A rational approach to genetic testing for SNHL includes consideration of methodology. PCR/restriction-fragment-length polymorphism is relatively straightforward, rapid and inexpensive, enabling this genetic service to be readily available to Chinese individuals with SNHL and their family members. For the sake of comparison, we estimate that PCR/restriction-fragment-length polymorphism screening of c.919-2A>G would cost 18.0 Chinese Yuan (RMB) per sample, equivalent to approximately US $2.50. This could be accomplished for approximately half the cost of Universal Newborn Hearing Screening in China.

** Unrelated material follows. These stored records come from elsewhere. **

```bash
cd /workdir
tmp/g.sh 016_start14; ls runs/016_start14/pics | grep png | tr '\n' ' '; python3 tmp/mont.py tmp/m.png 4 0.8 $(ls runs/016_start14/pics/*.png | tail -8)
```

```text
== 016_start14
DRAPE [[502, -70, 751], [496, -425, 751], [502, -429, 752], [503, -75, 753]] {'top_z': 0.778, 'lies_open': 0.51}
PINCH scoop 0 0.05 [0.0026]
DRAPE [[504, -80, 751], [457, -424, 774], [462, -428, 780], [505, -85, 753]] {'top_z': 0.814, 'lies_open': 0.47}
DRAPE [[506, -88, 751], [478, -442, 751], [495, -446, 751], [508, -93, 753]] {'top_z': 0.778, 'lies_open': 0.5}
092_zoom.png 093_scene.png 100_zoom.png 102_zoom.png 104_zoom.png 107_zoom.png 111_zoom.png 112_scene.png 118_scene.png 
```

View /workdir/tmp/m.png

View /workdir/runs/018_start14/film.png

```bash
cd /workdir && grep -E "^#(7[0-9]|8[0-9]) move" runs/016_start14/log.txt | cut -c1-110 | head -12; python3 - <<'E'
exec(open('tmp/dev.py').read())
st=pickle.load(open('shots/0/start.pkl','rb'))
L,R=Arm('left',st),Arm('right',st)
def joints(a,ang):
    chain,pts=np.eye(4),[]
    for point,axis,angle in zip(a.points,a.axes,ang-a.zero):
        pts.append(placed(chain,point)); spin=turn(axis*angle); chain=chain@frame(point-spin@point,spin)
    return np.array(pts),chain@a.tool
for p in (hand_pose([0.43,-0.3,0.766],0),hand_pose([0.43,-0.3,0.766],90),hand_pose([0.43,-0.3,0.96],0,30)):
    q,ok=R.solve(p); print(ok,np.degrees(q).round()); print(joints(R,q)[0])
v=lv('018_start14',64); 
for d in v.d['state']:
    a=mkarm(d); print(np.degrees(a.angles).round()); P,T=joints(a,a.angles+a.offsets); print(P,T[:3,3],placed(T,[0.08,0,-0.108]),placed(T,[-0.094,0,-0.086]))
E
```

Detection of heterozygous c.919-2A>G should prompt screening of the entire SLC26A4 gene for the second mutant allele. Our results also suggest that full gene sequencing is necessary to establish the mutation spectrum and mutation frequency within Chinese minority ethnic populations.

Clinical sensitivity for targeted mutation analysis of c.919-2A>G among Chinese subjects with SNHL would be higher if performed only on individuals with documented EVA. c.919-2A>G is the most common SLC26A4 mutation associated with EVA among the Han Chinese and Korean populations, with allele frequencies of 0.63 among deaf Chinese with EVA in Taiwan20 and 0.17 among deaf Koreans with EVA.19 With no information for EVA, Chinese subjects with SNHL as a group still seem to have the highest c.919-2A>G MAF among Asian populations: 0.087 in this study compared with 0.022 in Koreans where this variant is considered common, accounting for 36% of SLC26A4 alleles among Korean probands with SNHL in one study.17

Other genes, such as GJB2 and GJB6, also play a role in many cases of SNHL. The lack of an identified mutation in the majority of the subjects with SNHL in China underscores the potential benefits of comprehensive genetic testing based on initial screening for c.235delC in GJB2 and c.919-2A>G in SLC26A4, the two most common mutations among Chinese with SNHL as demonstrated by our previous study28 and this report. Such an approach would lead to improved recurrence risk counseling and appropriate clinical follow-up.

Genetic testing is now available for a number of genes related to hearing loss, but the most efficient utilization of resources for genetic testing will follow from studies that determine the most prevalent mutations in the population to be tested. Further studies of mutation prevalence and clinical phenotyping are essential to providing cost effective access to diagnostic testing.